The present findings suggest that BCP has significant anti-nicotine effects via both CB2 and non-CB2 receptor mechanisms, and therefore, deserves further study as a potential new pharmacotherapy for cigarette smoking cessation.”
https://www.ncbi.nlm.nih.gov/pubmed/31883107
https://bpspubs.onlinelibrary.wiley.com/doi/abs/10.1111/bph.14969
“β-caryophyllene (BCP) is a common constitute of the essential oils of numerous spice, food plants and major component in Cannabis.” http://www.ncbi.nlm.nih.gov/pubmed/23138934
“Beta-caryophyllene is a dietary cannabinoid.” https://www.ncbi.nlm.nih.gov/pubmed/18574142
Isolation of a High-Affinity Cannabinoid for the Human CB1 Receptor from a Medicinal Cannabis sativa Variety: Δ9-Tetrahydrocannabutol, the Butyl Homologue of Δ9-Tetrahydrocannabinol.
“The butyl homologues of Δ9-tetrahydrocannabinol, Δ9-tetrahydrocannabutol (Δ9-THCB), and cannabidiol, cannabidibutol (CBDB), were isolated from a medicinal Cannabis sativa variety (FM2) inflorescence. Appropriate spectroscopic and spectrometric characterization, including NMR, UV, IR, ECD, and HRMS, was carried out on both cannabinoids. The chemical structures and absolute configurations of the isolated cannabinoids were confirmed by comparison with the spectroscopic data of the respective compounds obtained by stereoselective synthesis. The butyl homologue of Δ9-THC, Δ9-THCB, showed an affinity for the human CB1 (Ki = 15 nM) and CB2 receptors (Ki = 51 nM) comparable to that of (-)-trans-Δ9-THC. Docking studies suggested the key bonds responsible for THC-like binding affinity for the CB1 receptor. The formalin test in vivo was performed on Δ9-THCB in order to reveal possible analgesic and anti-inflammatory properties. The tetrad test in mice showed a partial agonistic activity of Δ9-THCB toward the CB1 receptor.”

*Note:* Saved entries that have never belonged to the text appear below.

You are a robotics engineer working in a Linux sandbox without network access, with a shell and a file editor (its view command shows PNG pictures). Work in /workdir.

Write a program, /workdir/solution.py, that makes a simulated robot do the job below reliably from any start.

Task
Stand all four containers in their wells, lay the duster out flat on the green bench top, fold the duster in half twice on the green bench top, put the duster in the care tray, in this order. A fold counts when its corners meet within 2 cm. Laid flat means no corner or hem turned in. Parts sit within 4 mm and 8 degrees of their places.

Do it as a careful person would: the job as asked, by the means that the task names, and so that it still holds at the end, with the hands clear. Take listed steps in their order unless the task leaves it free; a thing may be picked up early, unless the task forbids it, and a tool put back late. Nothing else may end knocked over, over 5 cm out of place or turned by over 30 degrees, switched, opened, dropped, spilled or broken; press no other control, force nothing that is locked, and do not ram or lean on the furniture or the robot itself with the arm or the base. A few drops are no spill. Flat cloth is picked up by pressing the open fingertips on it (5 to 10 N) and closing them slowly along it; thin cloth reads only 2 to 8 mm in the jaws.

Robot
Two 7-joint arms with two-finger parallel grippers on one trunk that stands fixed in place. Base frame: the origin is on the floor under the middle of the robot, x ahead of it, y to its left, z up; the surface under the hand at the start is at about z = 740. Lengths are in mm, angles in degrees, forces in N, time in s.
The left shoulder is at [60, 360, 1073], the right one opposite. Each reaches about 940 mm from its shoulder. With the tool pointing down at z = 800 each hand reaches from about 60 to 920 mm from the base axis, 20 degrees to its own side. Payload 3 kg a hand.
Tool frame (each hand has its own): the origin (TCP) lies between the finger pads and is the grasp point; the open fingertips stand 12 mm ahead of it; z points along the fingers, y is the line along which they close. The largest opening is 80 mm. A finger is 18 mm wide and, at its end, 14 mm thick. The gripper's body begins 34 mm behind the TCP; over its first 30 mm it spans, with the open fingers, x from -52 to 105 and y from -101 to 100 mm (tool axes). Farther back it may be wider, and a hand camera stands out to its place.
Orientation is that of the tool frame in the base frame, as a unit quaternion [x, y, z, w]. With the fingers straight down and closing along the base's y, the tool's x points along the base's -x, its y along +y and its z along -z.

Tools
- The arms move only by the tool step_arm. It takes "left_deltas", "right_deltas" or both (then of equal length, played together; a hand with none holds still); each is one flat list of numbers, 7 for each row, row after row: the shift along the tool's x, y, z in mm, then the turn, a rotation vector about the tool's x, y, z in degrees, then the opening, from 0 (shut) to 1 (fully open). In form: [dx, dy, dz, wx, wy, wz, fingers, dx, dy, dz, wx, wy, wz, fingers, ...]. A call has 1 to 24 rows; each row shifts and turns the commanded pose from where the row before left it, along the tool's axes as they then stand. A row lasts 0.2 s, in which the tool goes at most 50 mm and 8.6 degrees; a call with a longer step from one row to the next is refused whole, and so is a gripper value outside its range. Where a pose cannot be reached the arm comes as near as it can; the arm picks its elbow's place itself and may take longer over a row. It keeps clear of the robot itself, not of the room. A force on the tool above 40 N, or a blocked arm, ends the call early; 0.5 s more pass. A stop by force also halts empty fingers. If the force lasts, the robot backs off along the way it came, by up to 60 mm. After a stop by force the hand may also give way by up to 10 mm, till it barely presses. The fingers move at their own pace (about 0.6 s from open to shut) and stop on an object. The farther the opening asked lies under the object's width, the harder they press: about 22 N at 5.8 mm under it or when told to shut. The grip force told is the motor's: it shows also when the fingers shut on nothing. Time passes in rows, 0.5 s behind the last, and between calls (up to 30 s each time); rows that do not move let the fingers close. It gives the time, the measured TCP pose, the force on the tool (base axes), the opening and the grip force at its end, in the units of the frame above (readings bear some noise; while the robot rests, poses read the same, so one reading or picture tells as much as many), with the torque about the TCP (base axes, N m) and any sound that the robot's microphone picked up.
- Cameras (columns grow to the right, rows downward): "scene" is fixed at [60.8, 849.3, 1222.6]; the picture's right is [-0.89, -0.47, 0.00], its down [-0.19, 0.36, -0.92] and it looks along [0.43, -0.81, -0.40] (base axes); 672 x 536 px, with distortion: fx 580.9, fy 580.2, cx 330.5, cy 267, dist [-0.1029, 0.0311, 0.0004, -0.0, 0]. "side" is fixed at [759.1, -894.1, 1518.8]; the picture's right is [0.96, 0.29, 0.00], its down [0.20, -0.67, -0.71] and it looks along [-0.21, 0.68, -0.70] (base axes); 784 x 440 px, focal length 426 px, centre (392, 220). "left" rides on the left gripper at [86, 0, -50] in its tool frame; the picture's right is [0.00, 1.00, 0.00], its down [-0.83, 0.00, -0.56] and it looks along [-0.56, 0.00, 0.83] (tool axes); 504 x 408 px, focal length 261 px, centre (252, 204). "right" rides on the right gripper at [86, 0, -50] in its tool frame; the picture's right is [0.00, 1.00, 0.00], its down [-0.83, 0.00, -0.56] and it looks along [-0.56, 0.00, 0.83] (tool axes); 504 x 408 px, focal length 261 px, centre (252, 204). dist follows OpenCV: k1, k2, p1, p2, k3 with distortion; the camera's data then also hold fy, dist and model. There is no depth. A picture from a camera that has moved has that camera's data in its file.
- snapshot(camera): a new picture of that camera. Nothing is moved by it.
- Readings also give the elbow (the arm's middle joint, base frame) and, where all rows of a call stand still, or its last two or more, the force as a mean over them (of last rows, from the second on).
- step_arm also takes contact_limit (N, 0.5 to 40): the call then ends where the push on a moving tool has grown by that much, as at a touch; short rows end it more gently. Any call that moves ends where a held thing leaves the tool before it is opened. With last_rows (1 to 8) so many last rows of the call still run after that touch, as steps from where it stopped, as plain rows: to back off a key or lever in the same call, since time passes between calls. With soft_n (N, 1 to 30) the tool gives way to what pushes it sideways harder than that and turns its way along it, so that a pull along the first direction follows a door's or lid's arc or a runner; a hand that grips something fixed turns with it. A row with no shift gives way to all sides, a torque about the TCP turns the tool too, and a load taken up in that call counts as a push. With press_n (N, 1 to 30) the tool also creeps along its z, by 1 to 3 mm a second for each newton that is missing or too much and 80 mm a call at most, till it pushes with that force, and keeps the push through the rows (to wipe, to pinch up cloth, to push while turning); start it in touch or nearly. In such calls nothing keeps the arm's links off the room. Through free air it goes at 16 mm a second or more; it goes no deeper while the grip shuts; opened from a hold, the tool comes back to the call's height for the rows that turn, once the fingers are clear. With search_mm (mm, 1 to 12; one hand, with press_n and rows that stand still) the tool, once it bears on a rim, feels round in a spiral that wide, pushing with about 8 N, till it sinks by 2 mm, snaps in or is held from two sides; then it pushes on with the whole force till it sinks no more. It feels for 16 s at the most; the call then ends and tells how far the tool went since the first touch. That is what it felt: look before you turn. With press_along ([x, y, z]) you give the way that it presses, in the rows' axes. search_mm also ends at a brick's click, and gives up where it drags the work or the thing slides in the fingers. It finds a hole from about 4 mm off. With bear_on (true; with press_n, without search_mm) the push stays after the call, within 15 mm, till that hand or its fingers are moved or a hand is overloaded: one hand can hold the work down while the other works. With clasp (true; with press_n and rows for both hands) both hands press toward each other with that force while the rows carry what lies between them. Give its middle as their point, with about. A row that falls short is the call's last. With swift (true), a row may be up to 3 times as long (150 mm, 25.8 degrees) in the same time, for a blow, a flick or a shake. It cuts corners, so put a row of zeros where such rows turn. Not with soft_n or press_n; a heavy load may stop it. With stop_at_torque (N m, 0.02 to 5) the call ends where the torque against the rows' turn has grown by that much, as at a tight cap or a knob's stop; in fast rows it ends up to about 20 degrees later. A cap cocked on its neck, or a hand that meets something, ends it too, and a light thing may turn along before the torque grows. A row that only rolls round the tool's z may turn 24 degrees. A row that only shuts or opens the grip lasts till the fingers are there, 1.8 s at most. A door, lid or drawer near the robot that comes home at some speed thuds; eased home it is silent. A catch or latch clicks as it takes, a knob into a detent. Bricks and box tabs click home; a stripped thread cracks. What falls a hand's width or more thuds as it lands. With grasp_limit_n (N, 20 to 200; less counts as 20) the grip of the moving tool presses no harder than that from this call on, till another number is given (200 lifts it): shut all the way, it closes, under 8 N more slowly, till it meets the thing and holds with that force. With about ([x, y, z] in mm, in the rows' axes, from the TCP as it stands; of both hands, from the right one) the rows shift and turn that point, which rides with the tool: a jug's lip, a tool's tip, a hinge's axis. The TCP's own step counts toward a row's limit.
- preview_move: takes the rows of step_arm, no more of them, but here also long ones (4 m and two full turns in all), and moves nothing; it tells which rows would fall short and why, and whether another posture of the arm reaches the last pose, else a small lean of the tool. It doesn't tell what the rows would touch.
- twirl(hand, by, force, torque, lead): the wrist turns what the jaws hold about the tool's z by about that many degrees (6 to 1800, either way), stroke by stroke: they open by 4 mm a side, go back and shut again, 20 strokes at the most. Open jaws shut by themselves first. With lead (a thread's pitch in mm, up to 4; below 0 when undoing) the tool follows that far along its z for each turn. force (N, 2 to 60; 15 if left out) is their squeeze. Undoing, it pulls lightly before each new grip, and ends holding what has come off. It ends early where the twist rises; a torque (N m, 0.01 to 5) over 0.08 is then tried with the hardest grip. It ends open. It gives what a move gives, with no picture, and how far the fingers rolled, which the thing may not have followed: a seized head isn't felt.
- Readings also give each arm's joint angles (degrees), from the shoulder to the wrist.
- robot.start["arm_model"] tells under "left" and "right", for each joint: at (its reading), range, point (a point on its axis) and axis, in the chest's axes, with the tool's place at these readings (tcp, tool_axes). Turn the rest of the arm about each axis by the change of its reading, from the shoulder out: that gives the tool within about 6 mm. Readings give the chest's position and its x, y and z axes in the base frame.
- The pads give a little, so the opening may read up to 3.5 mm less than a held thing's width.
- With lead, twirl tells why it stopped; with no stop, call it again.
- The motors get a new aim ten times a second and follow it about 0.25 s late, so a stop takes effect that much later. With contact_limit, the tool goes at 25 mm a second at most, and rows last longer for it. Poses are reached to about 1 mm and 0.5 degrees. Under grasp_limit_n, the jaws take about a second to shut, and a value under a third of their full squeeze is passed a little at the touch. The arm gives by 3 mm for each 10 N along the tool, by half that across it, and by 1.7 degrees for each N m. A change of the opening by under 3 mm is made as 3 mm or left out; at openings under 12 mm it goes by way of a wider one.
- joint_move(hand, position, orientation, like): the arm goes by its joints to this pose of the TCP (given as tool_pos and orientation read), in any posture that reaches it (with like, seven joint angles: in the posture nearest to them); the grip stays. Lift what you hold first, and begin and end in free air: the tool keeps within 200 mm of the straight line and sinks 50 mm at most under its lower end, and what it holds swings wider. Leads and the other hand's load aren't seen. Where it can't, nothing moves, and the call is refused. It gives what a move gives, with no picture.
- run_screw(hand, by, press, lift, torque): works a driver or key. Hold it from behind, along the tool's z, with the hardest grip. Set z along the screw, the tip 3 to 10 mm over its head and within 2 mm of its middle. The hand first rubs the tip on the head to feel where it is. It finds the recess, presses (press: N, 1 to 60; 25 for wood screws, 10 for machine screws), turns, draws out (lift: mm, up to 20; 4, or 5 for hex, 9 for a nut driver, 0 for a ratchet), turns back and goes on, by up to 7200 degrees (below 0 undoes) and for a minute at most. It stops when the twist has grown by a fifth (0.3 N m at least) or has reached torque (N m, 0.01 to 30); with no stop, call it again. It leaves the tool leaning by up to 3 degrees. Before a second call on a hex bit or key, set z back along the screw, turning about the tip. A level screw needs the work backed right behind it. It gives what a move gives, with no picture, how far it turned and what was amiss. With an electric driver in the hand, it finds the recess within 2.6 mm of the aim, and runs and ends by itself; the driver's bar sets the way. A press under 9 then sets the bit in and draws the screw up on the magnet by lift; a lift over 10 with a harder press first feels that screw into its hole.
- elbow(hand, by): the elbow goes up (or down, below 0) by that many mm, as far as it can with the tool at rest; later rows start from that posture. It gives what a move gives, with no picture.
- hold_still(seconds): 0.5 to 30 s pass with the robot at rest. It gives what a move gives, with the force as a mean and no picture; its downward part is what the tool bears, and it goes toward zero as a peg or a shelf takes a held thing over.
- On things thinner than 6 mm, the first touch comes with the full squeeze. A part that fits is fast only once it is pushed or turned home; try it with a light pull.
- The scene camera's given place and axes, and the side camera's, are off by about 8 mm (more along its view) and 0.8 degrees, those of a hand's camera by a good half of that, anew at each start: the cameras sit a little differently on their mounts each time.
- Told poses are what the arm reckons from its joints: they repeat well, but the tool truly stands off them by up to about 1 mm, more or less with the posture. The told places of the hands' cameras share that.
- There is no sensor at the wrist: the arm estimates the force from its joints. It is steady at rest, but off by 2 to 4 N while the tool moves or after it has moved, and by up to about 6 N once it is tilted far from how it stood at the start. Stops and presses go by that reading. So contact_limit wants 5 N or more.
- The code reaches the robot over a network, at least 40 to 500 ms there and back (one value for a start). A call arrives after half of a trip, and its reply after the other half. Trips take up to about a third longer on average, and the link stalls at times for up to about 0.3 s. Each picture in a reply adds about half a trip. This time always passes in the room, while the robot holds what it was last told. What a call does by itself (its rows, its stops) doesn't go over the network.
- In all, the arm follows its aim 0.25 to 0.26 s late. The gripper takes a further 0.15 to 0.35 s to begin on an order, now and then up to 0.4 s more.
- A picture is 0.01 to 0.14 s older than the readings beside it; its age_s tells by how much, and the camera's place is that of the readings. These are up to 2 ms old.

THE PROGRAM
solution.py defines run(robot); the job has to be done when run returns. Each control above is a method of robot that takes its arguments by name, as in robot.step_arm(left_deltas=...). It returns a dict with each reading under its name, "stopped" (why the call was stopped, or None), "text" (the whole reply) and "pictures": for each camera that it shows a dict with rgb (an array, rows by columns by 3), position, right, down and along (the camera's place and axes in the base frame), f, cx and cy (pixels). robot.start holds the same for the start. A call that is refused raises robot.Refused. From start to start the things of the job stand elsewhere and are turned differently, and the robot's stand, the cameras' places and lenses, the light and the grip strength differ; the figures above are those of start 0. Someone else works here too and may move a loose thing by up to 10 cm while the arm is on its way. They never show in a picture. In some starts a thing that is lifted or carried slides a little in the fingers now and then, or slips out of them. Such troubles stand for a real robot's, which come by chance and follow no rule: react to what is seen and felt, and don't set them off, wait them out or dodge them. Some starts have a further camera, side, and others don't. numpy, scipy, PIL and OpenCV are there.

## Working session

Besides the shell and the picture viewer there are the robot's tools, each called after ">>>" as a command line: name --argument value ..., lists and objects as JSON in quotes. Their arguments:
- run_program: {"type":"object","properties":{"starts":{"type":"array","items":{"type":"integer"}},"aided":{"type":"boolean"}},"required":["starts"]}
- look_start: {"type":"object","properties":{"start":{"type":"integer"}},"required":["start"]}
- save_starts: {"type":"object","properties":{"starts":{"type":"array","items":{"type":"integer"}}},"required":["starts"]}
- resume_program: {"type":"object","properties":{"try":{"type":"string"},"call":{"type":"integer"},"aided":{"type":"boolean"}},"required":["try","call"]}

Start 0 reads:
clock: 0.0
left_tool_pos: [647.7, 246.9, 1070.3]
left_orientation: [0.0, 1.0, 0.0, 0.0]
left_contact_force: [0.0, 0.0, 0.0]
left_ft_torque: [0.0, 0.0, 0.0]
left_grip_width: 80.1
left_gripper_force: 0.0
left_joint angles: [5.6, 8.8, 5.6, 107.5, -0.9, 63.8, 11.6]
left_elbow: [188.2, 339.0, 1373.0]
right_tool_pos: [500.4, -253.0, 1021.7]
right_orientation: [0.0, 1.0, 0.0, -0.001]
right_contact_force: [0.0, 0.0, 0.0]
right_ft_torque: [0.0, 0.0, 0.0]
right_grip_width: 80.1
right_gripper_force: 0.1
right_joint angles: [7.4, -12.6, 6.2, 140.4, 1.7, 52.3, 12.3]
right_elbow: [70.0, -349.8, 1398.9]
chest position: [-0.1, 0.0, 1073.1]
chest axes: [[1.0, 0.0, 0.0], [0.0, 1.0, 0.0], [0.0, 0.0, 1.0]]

A novel phytocannabinoid isolated from Cannabis sativa L. with an in vivo cannabimimetic activity higher than Δ9-tetrahydrocannabinol: Δ9-Tetrahydrocannabiphorol.
“(-)-Trans-Δ9-tetrahydrocannabinol (Δ9-THC) is the main compound responsible for the intoxicant activity of Cannabis sativa L. The length of the side alkyl chain influences the biological activity of this cannabinoid. In particular, synthetic analogues of Δ9-THC with a longer side chain have shown cannabimimetic properties far higher than Δ9-THC itself. In the attempt to define the phytocannabinoids profile that characterizes a medicinal cannabis variety, a new phytocannabinoid with the same structure of Δ9-THC but with a seven-term alkyl side chain was identified. The natural compound was isolated and fully characterized and its stereochemical configuration was assigned by match with the same compound obtained by a stereoselective synthesis. This new phytocannabinoid has been called (-)-trans-Δ9-tetrahydrocannabiphorol (Δ9-THCP). Along with Δ9-THCP, the corresponding cannabidiol (CBD) homolog with seven-term side alkyl chain (CBDP) was also isolated and unambiguously identified by match with its synthetic counterpart. The binding activity of Δ9-THCP against human CB1 receptor in vitro (Ki = 1.2 nM) resulted similar to that of CP55940 (Ki = 0.9 nM), a potent full CB1 agonist. In the cannabinoid tetrad pharmacological test, Δ9-THCP induced hypomotility, analgesia, catalepsy and decreased rectal temperature indicating a THC-like cannabimimetic activity. The presence of this new phytocannabinoid could account for the pharmacological properties of some cannabis varieties difficult to explain by the presence of the sole Δ9-THC.”